The infantry was as fine as I ever saw, the men young and hardy in appearance, and marching always with an elastic stride. The infantry regiment, however, I thought too large–too many men for a colonel to command unless he has the staff of a general–but this objection may be counterbalanced by the advantages resulting from associating together thus intimately the men from the same district, or county as we would call it; the celerity of mobilization, and, in truth, the very foundation of the German system, being based on this local or territorial scheme of recruiting.

There was no delay when the call sounded for the march; all turned out promptly, and while on the road there was very little straggling, only the sick falling out. But on such fine, smooth roads, and with success animating the men from the day they struck the first blow, it could hardly be expected that the columns would not keep well closed up. Then, too, it must be borne in mind that, as already stated, ‘campaigning’ in France–that is, the marching, camping, and subsisting of an army–is an easy matter, very unlike anything we, had during the war of the rebellion. To repeat: the country is rich, beautiful, and densely populated, subsistence abundant, and the roads–all macadamized highways; thus the conditions; are altogether different from those existing with us. I think that under the same circumstances our troops would have done as well as the Germans, marched as admirably, made combinations as quickly and accurately, and fought with as much success. I can but leave to conjecture how. the Germans would have got along on bottomless roads–often none at all–through the swamps and quicksands of northern Virginia, from, the Wilderness to Petersburg, and from Chattanooga to Atlanta and the sea.

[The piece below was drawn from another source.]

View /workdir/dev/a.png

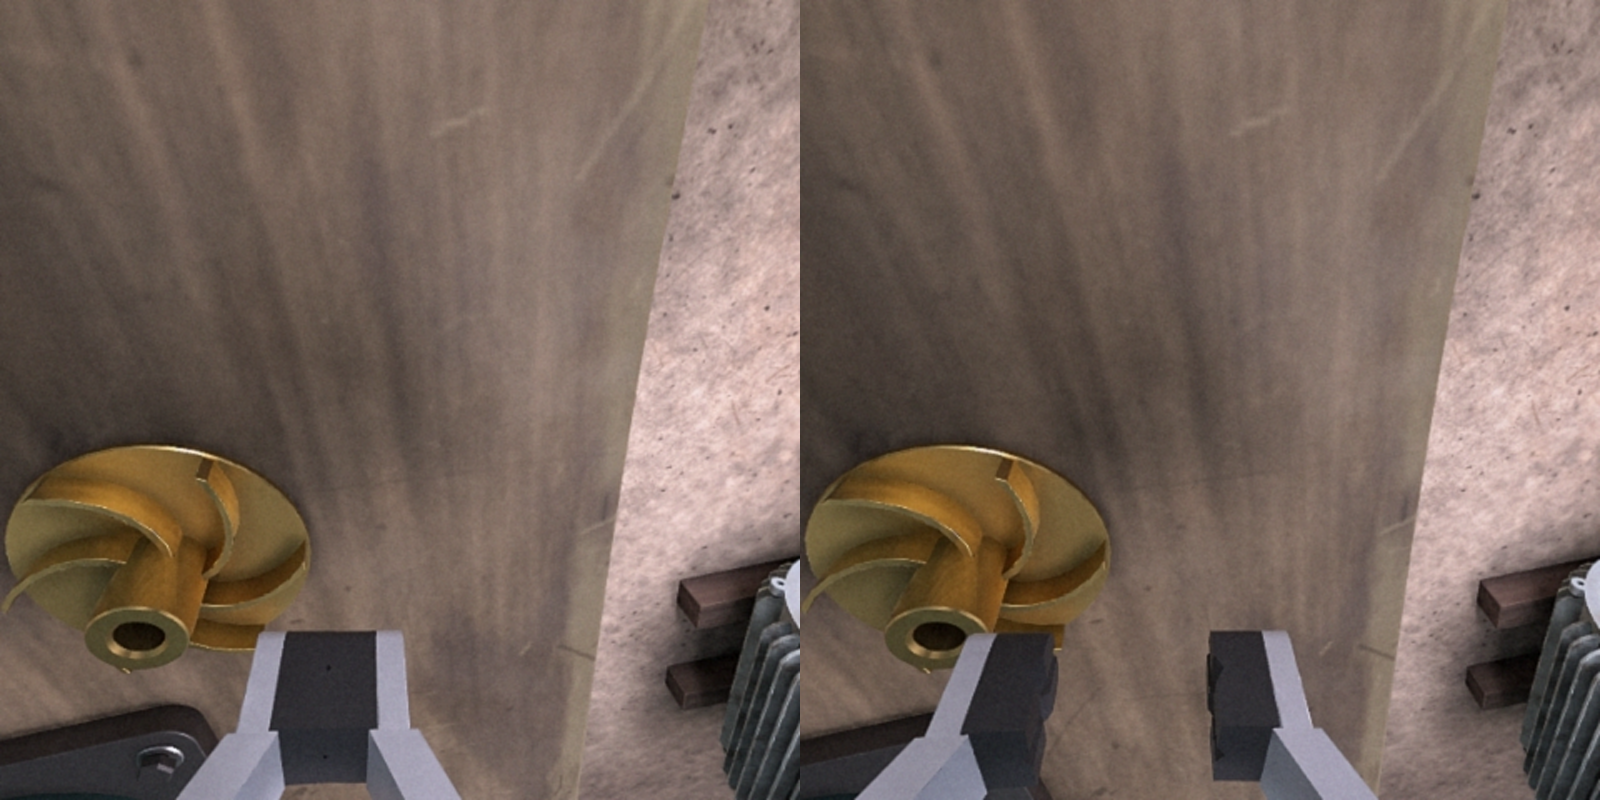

Following the operations of the German armies from the battle of Gravelotte to the siege of Paris, I may, in conclusion, say that I saw no new military principles developed, whether of strategy or grand tactics, the movements of the different armies and corps being dictated and governed by the same general laws that have so long obtained, simplicity of combination and manoeuvre, and the concentration of a numerically superior force at the vital point.

After my brief trip to Versailles, I remained in Paris till the latter part of March. In company with Mr. Washburn, I visited the fortifications for the defense of the city, and found them to be exceptionally heavy; so strong, indeed, that it would have been very hard to carry the place by a general assault. The Germans, knowing the character of the works, had refrained from the sacrifice of life that such an attempt must entail, though they well knew that many of the forts were manned by unseasoned soldiers. With only a combat here and there, to tighten their lines or repulse a sortie, they wisely preferred to wait till starvation should do the work with little loss and absolute certainty.

The Germans were withdrawn from Paris on the 3d of March, and no sooner were they gone than factional quarrels, which had been going on at intervals ever since the flight of the Empress and the fall of her regency on the 4th of September, were renewed with revolutionary methods that eventually brought about the Commune. Having witnessed one or two of these outbreaks, and concluding that while such turbulence reigned in the city it would be of little profit for me to tarry there, I decided to devote the rest of the time I could be away from home to travel in England, Ireland, and Scotland. My journeys through those countries were full of pleasure and instruction, but as nothing I saw or did was markedly different from what has been so often described by others, I will save the reader this part of my experience. I returned to America in the fall, having been absent a little more than a year, and although I saw much abroad of absorbing interest, both professional and general, yet I came back to my native land with even a greater love for her, and with increased admiration for her institutions.